La crónica de viaje ha sido un género ampliamente cultivado en varias tradiciones. Bien sabemos que la conquista de México, el nuevo mundo, azuzó asombro de expedicionarios, conquistadores, evangelizadores y viajeros de muchas nacionalidades. La crónica, a diferencia del cuento, pretende un recuento preciso y apegado a lo visto, desde la experiencia y contexto del que se enfrenta a la novedad, e intenta nombrar para su entorno lo nuevo. Los viajeros al nuevo mundo fueron los primeros que hicieron literatura de viajes.

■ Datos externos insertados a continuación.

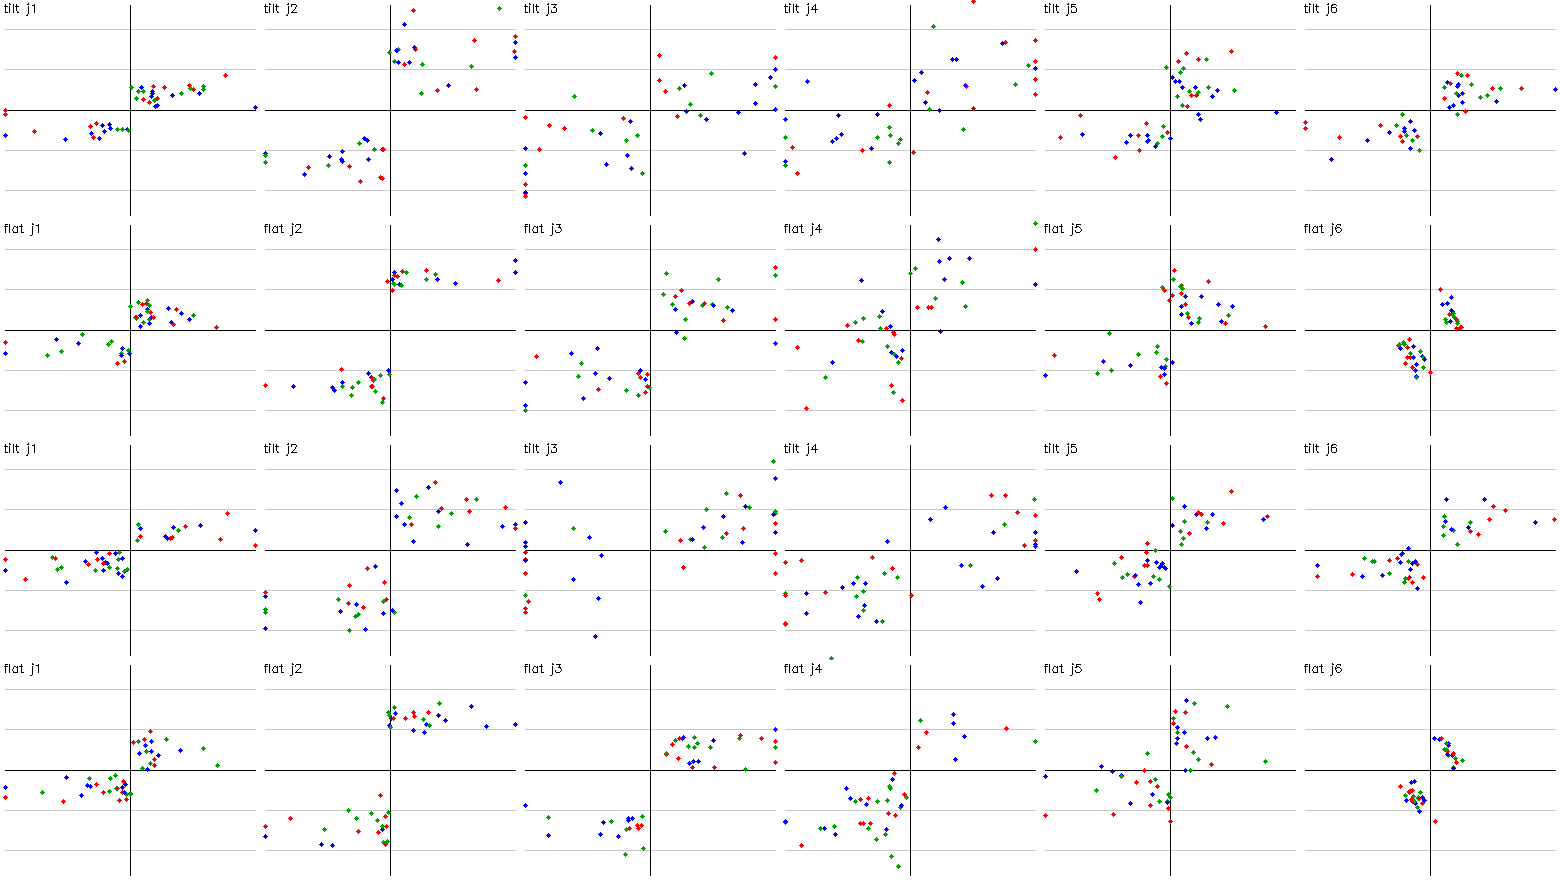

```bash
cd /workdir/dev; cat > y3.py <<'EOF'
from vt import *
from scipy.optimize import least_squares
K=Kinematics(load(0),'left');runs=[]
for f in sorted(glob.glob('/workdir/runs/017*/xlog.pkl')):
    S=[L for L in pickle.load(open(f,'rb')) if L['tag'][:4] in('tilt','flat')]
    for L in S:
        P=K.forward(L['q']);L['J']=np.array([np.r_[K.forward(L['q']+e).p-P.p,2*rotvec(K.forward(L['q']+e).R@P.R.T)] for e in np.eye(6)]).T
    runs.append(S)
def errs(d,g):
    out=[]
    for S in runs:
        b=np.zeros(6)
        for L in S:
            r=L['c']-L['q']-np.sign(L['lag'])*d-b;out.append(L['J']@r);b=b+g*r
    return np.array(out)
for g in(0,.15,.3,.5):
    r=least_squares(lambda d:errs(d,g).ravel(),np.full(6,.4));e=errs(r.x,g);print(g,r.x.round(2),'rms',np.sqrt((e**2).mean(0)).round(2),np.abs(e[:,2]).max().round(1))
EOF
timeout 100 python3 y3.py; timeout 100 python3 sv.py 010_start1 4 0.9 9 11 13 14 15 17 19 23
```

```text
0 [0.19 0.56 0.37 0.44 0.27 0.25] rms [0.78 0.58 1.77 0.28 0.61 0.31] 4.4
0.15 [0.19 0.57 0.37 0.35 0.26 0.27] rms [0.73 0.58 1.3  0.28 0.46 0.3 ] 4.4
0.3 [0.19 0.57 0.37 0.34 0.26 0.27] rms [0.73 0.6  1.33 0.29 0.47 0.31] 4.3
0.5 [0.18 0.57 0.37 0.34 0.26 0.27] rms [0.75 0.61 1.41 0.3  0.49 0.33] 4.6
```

Sin duda es intrigante la descripción, por ejemplo, del ajolote que hace Francisco Hernández en su Historia Natural de la Nueva España —“tiene vulva como la de la mujer”—, ya que, siendo una estampa, parece una pieza de minificción (ha sido recogida en algunas antologías y bestiarios). Sabemos que el propio Cortázar hizo del ajolote, esa especie anfibia endémica de México, el asunto del cuento que lleva su nombre: “Axolotl”.
La línea entre la crónica y el cuento puede ser fina (tan fina como nos lo mostró Carver en su memorable “Tres rosas amarillas”, cuando la crónica de la muerte de Chejov se transforma en un cuento estilo chejoviano que rinde homenaje al escritor ruso). En el cuento hay un asunto, y el personaje está en conflicto frente a éste. Por su intención literaria, rebasa la anécdota y es provocador y sugerente, nos enfrenta, como el viaje mismo, a nuestra condición. El viaje, por su naturaleza de novedad y de situación fuera de la rutina, es tema recurrente en el cuento desde muchas tradiciones. El cuento incluso puede revelar que el viaje no necesita el traslado en el espacio; la pieza canónica de Alejo Carpentier, “Viaje a la semilla”, nos muestra que es posible, desde una casa en demolición, asistir al espectáculo del tiempo en sentido inverso y ver el terreno vacío antes de que la casa en escombros fuese construida.
Ante el reto de viajar por miradas literarias diversas, convocamos a algunos escritores mexicanos a participar en esta reunión de cuentos sobre viaje. Y para nuestro halago y sorpresa, sumándonos los abajo firmantes con nuestras propias miradas, hemos llenado el cupo del barco que ahora zarpa con estilos, propuestas, recorridos urbanos, náuticos, en trenes, por geografías locales y extranjeras, para azuzar nuevas preguntas y curiosidades.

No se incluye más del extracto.